Cidrin exhaled, rolling his shoulders. "The plan didn't go exactly as expected."

Fenrick scoffed. "Understatement of the year."

Cidrin shot him a look before turning back to Erin. "The Tidewarden showed up at the worst possible time. She had to have known something was up before we even got into position. It's too much of a coincidence."

Ariya cut in, her voice tired. "You still haven't answered our question—what the hell are you doing here?"

Erin hesitated. He glanced down at the compass, its needle still unwavering. 

"I was on the ship," he started slowly. "I was just waiting. Like I was supposed to."

Fenrick gave a slow clap. "Gold star for following orders."

Erin ignored him. "Then my compass—just started working." He held it up, as if that explained anything.

Cidrin squinted at it. Then at Erin. Then back at the compass. "Are you serious?"

Erin's grip on the compass tightened. "I don't even remember being given this," he admitted. "I don't remember my father's face. I don't know what he looked like, what his voice sounded like." His voice lowered slightly, but it held a weight to it. "But I know he gave this to me."

Silence followed before he continued.

"And since that day? It's never moved. Never done anything." He let out a short breath, his thoughts racing. "It was useless. Just a stupid, broken thing. But it was mine, and I kept it." He looked up, his expression unreadable. "And then tonight, for no reason at all, it moved. It pointed—directly at the city. It's never done that before. Ever."

Ariya crossed her arms, skeptical. "And?"

"And then I started thinking." Erin shifted his weight. "No signals from Rahl. No clear signs the plan was going well. And on top of that? The temperature dropped. It just all felt wrong.

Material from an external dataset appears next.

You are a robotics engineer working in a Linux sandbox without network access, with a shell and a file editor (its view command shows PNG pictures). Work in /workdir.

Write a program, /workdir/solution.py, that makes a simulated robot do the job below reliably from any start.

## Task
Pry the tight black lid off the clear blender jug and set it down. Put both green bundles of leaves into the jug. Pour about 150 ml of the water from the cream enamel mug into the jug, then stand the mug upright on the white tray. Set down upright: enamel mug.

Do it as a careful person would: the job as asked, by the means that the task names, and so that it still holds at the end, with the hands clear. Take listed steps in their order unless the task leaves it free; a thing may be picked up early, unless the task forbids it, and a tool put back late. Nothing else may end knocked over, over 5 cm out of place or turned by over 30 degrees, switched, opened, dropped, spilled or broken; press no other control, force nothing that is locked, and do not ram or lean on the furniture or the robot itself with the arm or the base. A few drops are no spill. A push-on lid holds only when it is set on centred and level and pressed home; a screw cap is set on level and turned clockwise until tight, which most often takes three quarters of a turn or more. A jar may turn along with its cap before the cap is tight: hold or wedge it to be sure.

So I left the ship to come find out"

Fenrick laughed, shaking his head. "Right, so let's say you were right. Let's say we were fighting for our lives against someone we couldn't handle." He took a step forward, looking Erin dead in the eyes. "What the hell were you gonna do about it?"

Erin clenched his jaw. The words hit deeper than he expected. "I didn't know. I still don't."

Ariya let out a breath, running a hand through her hair. "It doesn't matter now. You're here, we're alive, and we need to get back to the ship before something else goes wrong."

Erin glanced at his compass again. The needle wasn't pointing in their direction anymore. It had shifted. Pointing in a different direction. Still pulling him toward something else.

"Where's Narza?" he asked.

Fenrick blinked. "She grabbed Kline when everything went to hell and took him to the point."

Erin looked at them. "And Rahl?"

Ariya shook her head. "Haven't heard from him."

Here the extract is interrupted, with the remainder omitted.